Tag: Attention

  • Book review: Stolen Focus

    Book review: Stolen Focus

    In 2007 Douglas Coupland released the novel jPod. During a trip to the Czech Republic I read it on behest of my girlfriend, and I utterly loved it. Five nerds in cubicles (pods), assigned to their places due to the initial J of their respective surname, in a basement of Neotronic Arts are designing the gore in video/computer games. They’re joined by a sixth member, whose surname also begins with a J and she initially thinks they’re morons. They’re all born at the end of the 1970’s and beginning of the 1980’s and their attention span at work is maximum 15 minutes long. Morally they differ from their parents, they belong to the ego of the digital age and spend lots of time not working (a Gen X trait, Coupland’s generation I dare say). Having read it thrice it remains one of the my favourite books of all time.

    Fast forward to 2008, the year we travelled to the Czech Republic, and “Twitter makes you feel that the whole world is obsessed with you and you little ego – it loves you, it hates you, it’s talking about you right now” as Johann Hari writes. For someone who’s managed Twitter, Instagram and Facebook accounts for organisations, I can only agree – it’s invasive and takes control of you. I’m happy jPod was released before social media and the new generation of smartphones wrecked the attention span and ability to focus completely.

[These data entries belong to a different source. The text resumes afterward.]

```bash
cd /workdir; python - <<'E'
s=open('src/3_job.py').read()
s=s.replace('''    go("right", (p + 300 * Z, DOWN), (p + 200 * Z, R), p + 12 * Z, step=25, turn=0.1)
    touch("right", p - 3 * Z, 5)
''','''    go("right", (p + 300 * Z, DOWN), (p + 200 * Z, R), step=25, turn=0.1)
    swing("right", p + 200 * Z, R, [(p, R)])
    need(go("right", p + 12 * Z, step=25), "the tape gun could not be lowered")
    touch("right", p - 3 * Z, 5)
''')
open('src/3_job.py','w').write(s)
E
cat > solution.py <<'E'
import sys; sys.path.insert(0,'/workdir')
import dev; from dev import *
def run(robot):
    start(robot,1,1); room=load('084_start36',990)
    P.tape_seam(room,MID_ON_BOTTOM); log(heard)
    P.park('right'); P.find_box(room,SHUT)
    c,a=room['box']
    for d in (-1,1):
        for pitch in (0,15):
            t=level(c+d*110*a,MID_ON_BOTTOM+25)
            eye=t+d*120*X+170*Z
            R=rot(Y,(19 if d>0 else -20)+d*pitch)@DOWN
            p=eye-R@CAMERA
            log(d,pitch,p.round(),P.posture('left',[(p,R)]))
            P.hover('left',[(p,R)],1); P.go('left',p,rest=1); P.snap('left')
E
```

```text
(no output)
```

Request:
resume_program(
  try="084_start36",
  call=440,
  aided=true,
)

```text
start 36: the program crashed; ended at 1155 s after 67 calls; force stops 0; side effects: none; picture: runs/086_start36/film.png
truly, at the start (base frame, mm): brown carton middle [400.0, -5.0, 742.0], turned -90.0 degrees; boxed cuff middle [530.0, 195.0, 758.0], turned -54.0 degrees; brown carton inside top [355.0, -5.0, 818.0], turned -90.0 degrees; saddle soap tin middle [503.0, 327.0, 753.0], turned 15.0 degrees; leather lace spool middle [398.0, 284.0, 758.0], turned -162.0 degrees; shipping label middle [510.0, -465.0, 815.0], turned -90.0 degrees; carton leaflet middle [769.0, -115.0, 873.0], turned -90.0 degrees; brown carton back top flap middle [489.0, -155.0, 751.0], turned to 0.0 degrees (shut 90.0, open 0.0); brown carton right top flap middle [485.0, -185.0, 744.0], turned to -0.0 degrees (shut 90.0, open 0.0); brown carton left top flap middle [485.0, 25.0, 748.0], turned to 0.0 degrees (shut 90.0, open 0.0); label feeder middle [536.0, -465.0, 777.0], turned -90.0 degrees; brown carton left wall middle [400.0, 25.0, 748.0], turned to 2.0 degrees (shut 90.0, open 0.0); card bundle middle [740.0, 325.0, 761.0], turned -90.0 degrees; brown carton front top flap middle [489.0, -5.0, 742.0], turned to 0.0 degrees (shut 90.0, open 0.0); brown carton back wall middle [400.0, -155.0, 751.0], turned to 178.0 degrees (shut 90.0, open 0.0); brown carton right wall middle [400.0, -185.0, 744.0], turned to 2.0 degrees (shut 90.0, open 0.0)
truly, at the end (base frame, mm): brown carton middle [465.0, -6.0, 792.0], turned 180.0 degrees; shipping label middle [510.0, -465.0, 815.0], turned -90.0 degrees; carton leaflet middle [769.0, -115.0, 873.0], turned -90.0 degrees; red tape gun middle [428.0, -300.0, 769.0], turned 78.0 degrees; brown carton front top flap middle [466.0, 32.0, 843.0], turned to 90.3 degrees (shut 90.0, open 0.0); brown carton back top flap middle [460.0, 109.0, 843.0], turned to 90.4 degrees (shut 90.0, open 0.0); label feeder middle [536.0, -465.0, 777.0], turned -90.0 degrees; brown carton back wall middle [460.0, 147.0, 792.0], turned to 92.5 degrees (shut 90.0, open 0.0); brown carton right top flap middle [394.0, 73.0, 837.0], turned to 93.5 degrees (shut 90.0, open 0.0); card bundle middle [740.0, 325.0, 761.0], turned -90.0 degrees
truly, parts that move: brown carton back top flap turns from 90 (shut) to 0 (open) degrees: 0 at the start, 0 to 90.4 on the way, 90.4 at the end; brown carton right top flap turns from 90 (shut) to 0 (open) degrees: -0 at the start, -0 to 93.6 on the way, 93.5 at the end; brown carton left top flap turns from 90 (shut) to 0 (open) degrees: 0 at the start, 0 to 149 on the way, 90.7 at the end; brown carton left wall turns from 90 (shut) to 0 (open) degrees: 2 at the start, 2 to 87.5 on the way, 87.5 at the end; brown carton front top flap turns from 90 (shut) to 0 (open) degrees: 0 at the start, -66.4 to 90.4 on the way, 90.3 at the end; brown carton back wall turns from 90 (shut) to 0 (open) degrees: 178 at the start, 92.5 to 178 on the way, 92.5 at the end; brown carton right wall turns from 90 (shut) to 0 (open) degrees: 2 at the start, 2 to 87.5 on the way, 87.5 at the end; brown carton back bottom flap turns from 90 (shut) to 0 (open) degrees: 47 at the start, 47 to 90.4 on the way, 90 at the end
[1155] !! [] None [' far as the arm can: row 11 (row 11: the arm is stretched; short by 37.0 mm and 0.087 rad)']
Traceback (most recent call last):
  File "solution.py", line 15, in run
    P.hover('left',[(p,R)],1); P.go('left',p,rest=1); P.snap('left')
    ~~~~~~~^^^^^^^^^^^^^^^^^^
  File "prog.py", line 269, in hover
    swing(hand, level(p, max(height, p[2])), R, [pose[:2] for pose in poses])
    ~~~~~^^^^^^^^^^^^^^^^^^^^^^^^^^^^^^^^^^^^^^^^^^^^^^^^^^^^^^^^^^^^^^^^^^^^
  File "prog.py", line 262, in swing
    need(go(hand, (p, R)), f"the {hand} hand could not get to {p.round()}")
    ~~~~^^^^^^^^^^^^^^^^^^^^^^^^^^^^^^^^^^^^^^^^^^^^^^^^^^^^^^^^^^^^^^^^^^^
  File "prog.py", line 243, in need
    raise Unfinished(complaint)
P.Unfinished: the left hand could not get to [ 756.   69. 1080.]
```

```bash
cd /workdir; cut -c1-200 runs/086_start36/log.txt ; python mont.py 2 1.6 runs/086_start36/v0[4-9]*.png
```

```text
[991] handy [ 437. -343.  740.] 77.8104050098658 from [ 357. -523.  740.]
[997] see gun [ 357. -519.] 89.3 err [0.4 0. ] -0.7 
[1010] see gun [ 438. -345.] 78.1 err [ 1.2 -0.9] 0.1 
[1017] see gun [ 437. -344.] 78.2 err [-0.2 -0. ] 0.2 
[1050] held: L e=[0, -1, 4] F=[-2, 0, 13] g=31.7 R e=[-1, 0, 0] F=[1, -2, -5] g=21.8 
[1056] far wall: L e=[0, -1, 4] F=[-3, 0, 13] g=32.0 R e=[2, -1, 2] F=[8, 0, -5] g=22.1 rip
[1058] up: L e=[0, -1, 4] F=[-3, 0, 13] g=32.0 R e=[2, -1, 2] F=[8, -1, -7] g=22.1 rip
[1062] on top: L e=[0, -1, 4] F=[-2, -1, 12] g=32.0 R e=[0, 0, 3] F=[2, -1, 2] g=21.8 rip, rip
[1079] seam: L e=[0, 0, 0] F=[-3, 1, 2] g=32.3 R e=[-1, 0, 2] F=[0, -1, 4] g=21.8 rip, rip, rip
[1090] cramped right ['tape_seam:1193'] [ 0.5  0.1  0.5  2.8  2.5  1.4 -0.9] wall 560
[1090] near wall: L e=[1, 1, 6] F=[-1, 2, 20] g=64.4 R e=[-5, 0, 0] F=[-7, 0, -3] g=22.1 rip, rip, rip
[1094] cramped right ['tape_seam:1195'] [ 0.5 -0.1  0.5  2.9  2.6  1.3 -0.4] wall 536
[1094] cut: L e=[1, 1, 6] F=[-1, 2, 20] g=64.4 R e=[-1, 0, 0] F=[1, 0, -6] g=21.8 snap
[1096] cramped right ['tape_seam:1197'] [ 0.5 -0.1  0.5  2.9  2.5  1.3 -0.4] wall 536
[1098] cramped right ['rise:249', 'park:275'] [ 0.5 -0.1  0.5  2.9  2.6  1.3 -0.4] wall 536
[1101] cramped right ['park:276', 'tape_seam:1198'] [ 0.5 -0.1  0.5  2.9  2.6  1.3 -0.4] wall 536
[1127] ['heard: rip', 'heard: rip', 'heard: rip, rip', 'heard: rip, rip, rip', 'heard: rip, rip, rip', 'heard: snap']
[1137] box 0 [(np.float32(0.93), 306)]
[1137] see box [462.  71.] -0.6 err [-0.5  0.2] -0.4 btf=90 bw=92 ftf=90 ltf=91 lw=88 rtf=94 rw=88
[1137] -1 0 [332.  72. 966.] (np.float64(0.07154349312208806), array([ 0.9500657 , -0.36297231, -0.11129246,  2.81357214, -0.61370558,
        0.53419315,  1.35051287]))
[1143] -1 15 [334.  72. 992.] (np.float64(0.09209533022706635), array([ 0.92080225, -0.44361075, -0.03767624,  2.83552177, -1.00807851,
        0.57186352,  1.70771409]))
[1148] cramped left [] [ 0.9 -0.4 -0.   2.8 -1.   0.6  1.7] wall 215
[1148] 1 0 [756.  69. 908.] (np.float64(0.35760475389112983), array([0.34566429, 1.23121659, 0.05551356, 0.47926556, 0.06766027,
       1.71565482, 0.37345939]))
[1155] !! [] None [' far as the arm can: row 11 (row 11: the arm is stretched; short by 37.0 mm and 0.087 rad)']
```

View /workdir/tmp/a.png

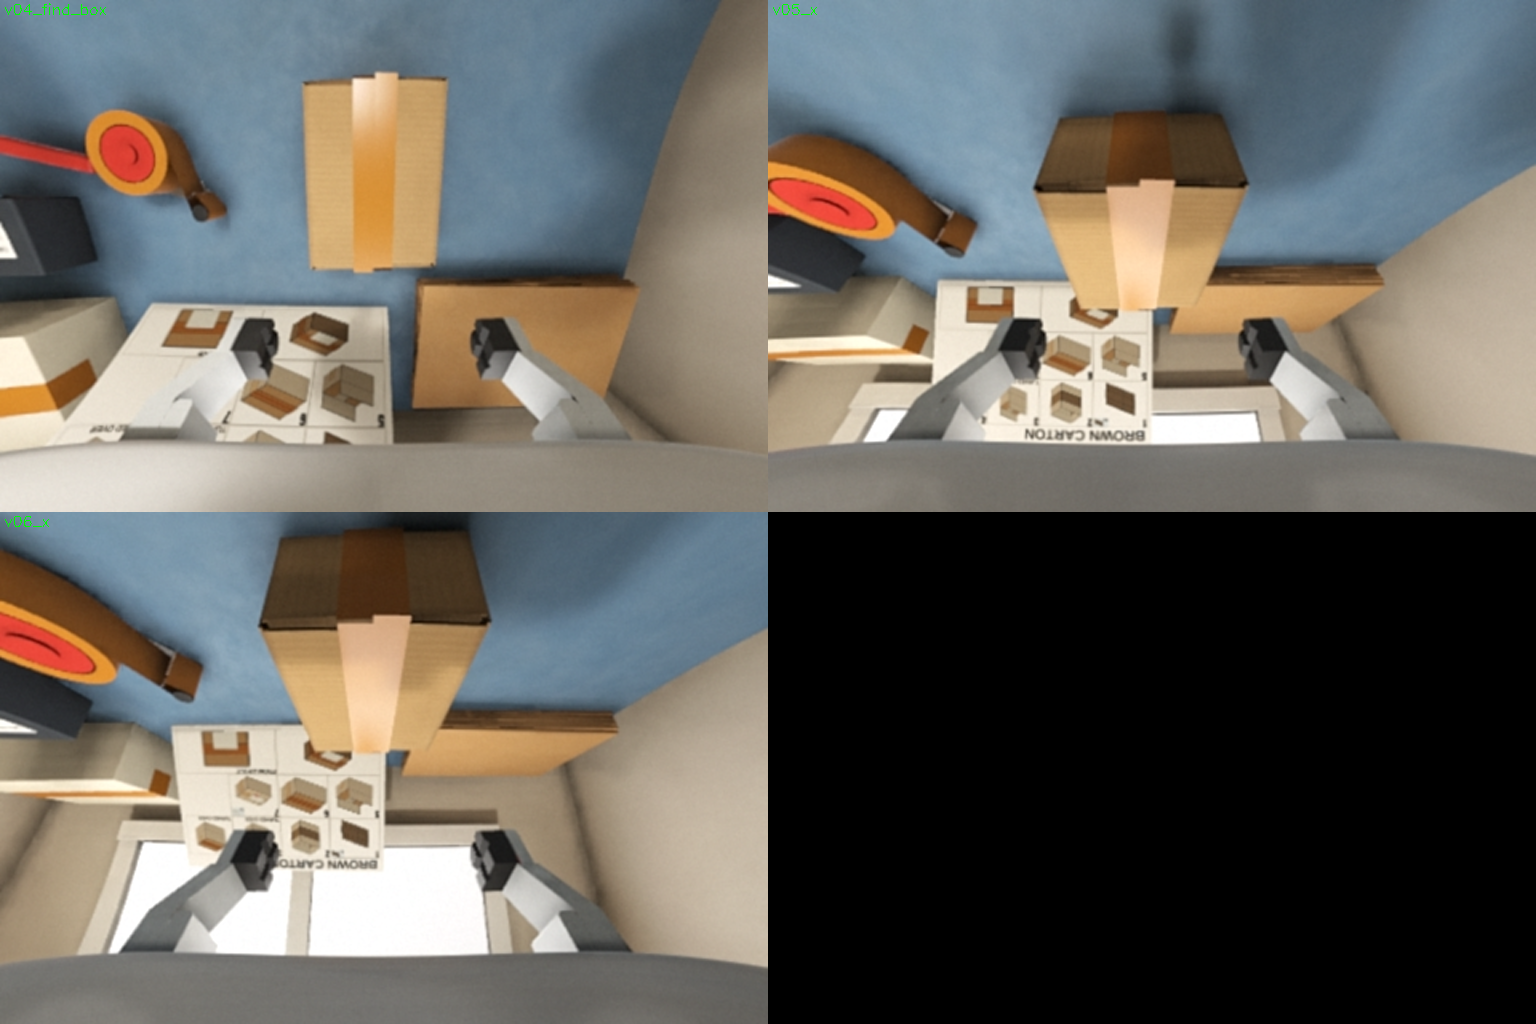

    “How to slow down in a world that is speeding up?” Hari continues in the book Stolen Focus: Why You Can’t Pay Attention – and How to Think Deeply Again. He outlines twelve problems for our individual and collective attention spans, and ability to focus. All of them will not be covered here though. For that, you have to read the book.

    On average a person working in an office is undisturbed for approximately 2 minutes and 30 seconds. Undisturbed by others, that is. The average attention span is merely 47 seconds, because people also interrupt themselves. All the time. Meanwhile it takes 23 minutes to return to a state of focus. Meaning we basically never stay focused.

    Hari interviewed lots of people for this book, James Williams at Oxford Internet Institute being one among them. His words resound deeper than many others (and there’s tons of important words said by intelligent people in the book). We need to take on crucial issues such as climate change, but “when attention breaks down, problem-solving breaks down.” This is a hypothesis Hari clings to, and I concur: tearing attention apart means people can’t concentrate, can’t direct energy on proper things. As Hari writes, “Depth takes time. And depth takes reflection.” Mind-wandering is a state of mind people should enjoy more, but instead blocks it out more or less completely by staring at screens. Also due to the thinking that directed thoughts, meaningful thoughts and chores are good, while letting your brain do “nothing” is useless.

    To flood social media with more information is a very good way of blocking debates and conversations – it shortens the collective attention span. Add actual noise and sounds, which both deteriorate hearing capacities. Somehow we believe it’s an equilibrium: you listen to noise and sounds 50 % of the day, and you can recuperate if 50 % is quiet. But that really depends on the noise (background chatter for instance, or cars passing by), the sounds (simple, more occasional sounds) and the silence. Allowing exposure of sounds and noise for hours each day, combined with voices and music, hurts the ears and hearing. Eventually it will deteriorate by system overload. The same with your brain. It cannot evade being disturbed and deteriorates slowly, making you more stupid.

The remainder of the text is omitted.